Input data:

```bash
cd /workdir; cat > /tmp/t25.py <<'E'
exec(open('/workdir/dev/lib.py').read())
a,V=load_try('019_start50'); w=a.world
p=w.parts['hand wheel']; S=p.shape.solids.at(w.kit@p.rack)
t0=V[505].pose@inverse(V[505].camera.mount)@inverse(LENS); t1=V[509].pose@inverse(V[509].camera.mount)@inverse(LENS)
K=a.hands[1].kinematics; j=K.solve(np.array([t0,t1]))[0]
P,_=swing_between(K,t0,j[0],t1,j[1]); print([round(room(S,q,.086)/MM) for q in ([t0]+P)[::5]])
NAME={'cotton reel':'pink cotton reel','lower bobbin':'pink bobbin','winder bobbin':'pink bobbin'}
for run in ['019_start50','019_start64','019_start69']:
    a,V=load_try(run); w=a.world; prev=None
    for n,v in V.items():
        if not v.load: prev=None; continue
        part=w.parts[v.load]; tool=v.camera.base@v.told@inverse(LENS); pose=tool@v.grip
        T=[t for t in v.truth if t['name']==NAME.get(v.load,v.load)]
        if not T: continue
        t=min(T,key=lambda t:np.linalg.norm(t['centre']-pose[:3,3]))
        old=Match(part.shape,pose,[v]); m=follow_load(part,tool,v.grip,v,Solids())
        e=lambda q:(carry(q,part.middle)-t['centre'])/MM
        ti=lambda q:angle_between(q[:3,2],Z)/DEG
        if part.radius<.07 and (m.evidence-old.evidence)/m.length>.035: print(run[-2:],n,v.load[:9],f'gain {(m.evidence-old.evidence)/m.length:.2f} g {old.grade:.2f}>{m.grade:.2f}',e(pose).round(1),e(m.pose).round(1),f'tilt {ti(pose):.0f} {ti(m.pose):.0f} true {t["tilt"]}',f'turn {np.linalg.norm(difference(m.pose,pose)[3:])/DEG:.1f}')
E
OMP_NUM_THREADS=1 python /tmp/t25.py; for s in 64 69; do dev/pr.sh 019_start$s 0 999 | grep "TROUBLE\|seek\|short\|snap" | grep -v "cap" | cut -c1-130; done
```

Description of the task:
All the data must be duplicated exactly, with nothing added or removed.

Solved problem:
```bash
cd /workdir; cat > /tmp/t25.py <<'E'
exec(open('/workdir/dev/lib.py').read())
a,V=load_try('019_start50'); w=a.world
p=w.parts['hand wheel']; S=p.shape.solids.at(w.kit@p.rack)
t0=V[505].pose@inverse(V[505].camera.mount)@inverse(LENS); t1=V[509].pose@inverse(V[509].camera.mount)@inverse(LENS)
K=a.hands[1].kinematics; j=K.solve(np.array([t0,t1]))[0]
P,_=swing_between(K,t0,j[0],t1,j[1]); print([round(room(S,q,.086)/MM) for q in ([t0]+P)[::5]])
NAME={'cotton reel':'pink cotton reel','lower bobbin':'pink bobbin','winder bobbin':'pink bobbin'}
for run in ['019_start50','019_start64','019_start69']:
    a,V=load_try(run); w=a.world; prev=None
    for n,v in V.items():
        if not v.load: prev=None; continue
        part=w.parts[v.load]; tool=v.camera.base@v.told@inverse(LENS); pose=tool@v.grip
        T=[t for t in v.truth if t['name']==NAME.get(v.load,v.load)]
        if not T: continue
        t=min(T,key=lambda t:np.linalg.norm(t['centre']-pose[:3,3]))
        old=Match(part.shape,pose,[v]); m=follow_load(part,tool,v.grip,v,Solids())
        e=lambda q:(carry(q,part.middle)-t['centre'])/MM
        ti=lambda q:angle_between(q[:3,2],Z)/DEG
        if part.radius<.07 and (m.evidence-old.evidence)/m.length>.035: print(run[-2:],n,v.load[:9],f'gain {(m.evidence-old.evidence)/m.length:.2f} g {old.grade:.2f}>{m.grade:.2f}',e(pose).round(1),e(m.pose).round(1),f'tilt {ti(pose):.0f} {ti(m.pose):.0f} true {t["tilt"]}',f'turn {np.linalg.norm(difference(m.pose,pose)[3:])/DEG:.1f}')
E
OMP_NUM_THREADS=1 python /tmp/t25.py; for s in 64 69; do dev/pr.sh 019_start$s 0 999 | grep "TROUBLE\|seek\|short\|snap" | grep -v "cap" | cut -c1-130; done
```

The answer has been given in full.